I read in a textbook that in the case when we have a gas in a cylinder fitted with a massless frictionless piston being held with an external pressure $p_1$, and when the pressure is reduced to become the value $p_2$, the gas pushes up against the piston and then the work done by the gas for a small change in volume is calculated by:
$$\mathrm dW=p_2\,\mathrm dV$$
Here, is what I don't conceptually understand. If the gas's molecules was under some pressure $p_1$ which is equal to the external pressure in the static state then after the external pressure became lower than the internal pressure, shouldn't the work done by the gas be the difference between the two pressures?
Answer
If the piston is frictonless and massless, then, if you do a force balance on the piston, you must have that the force per unit area that the gas exerts on the inside face of the piston will always be equal to the external force per unit area that one imposes on the outside face of the piston. The sudden drop in pressure on the outside face of the piston causes the gas to undergo an irreversible expansion.

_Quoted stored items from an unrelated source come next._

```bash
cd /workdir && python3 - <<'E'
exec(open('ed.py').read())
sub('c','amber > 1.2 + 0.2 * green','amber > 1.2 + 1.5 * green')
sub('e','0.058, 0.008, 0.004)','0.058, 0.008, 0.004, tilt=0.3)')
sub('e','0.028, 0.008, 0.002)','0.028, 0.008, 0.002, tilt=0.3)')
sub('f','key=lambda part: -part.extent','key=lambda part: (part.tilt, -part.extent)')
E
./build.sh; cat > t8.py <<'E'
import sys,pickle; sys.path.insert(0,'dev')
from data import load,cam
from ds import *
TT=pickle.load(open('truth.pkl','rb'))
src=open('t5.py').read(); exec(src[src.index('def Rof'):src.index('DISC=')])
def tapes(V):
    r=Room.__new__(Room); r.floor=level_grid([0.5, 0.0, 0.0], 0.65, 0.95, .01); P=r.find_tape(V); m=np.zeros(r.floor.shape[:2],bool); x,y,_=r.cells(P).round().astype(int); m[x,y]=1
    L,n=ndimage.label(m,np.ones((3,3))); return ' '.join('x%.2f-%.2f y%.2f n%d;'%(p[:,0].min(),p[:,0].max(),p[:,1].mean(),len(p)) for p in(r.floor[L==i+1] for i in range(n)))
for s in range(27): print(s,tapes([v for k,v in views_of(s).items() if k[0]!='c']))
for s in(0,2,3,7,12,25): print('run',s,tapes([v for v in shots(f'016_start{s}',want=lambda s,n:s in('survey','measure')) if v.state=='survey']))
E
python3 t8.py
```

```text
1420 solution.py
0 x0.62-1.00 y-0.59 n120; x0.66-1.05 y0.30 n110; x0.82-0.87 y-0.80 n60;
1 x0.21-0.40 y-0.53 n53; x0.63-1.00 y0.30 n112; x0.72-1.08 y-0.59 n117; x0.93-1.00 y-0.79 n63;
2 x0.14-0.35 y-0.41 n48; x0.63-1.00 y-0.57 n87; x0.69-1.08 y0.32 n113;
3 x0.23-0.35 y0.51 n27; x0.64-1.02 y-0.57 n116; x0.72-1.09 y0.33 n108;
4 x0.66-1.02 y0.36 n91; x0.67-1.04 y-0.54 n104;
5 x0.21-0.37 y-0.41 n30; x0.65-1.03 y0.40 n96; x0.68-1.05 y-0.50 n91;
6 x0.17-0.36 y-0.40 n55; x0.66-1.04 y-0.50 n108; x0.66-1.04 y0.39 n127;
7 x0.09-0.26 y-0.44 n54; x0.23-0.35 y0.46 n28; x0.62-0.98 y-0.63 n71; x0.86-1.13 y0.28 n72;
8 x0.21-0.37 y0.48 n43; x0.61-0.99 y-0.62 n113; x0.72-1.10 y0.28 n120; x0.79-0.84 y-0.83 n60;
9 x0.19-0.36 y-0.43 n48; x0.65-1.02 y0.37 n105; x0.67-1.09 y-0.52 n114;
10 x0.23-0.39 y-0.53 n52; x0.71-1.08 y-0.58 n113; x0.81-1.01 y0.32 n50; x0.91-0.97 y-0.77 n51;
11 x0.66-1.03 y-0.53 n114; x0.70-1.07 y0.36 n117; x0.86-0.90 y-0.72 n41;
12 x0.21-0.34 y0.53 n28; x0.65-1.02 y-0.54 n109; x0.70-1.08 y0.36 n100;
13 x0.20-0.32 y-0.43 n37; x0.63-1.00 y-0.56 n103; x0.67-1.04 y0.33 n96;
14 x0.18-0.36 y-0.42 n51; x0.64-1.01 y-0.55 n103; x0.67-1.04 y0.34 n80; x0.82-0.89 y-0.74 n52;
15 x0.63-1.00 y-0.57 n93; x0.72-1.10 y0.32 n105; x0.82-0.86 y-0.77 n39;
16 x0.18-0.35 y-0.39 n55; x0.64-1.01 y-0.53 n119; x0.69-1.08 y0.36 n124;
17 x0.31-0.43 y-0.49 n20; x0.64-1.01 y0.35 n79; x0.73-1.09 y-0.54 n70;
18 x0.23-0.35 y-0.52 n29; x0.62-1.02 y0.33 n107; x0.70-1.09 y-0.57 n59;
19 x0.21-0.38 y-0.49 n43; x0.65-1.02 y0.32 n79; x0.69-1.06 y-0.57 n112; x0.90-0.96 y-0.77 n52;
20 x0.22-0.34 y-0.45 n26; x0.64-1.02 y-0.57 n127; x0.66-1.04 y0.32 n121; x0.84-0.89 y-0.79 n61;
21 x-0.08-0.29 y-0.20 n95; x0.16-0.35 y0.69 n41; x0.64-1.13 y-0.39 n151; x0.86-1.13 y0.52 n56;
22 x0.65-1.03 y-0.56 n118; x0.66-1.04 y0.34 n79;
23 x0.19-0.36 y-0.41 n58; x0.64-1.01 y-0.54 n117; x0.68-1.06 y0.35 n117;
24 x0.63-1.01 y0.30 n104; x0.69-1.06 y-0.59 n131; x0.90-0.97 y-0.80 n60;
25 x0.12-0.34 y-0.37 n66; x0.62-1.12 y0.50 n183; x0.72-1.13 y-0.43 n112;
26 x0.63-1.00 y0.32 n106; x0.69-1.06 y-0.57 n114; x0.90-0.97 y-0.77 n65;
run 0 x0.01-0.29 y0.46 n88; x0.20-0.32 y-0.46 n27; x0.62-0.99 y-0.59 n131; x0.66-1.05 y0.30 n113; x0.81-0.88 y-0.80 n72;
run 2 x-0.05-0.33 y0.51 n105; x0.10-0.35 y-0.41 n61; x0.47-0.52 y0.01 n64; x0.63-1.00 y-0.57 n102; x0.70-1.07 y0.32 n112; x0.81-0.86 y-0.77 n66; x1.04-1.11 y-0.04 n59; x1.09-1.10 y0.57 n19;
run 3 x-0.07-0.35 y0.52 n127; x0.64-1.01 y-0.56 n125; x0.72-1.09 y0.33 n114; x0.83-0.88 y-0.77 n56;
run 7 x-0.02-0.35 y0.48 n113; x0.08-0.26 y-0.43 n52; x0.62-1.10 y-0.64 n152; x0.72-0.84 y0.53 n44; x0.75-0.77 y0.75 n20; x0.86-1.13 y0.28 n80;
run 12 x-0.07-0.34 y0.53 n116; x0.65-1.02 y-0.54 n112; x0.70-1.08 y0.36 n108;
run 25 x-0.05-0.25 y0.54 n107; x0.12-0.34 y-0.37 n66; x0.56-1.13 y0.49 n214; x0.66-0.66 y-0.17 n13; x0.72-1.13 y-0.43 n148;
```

During an irreversible expansion, the local pressure within the cylinder becomes non-uniform, so that the average pressure of the gas differs from the force per unit area at the piston face. As a result, the ideal gas law (or other equation of state) cannot be applied globally to the gas in the cylinder. In addition, during an irreversible expansion, there are viscous stresses present in the gas that allow the force per unit area at the piston face to drop to the new lower value while requiring that force to match the external force on the outer face. So the work done by the gas on the piston is equal to the external force per unit area times the change in volume: $$W = \int{P_{ext}dV}$$ This equation is always satisfied, irrespective of whether the expansion is reversible or irreversible.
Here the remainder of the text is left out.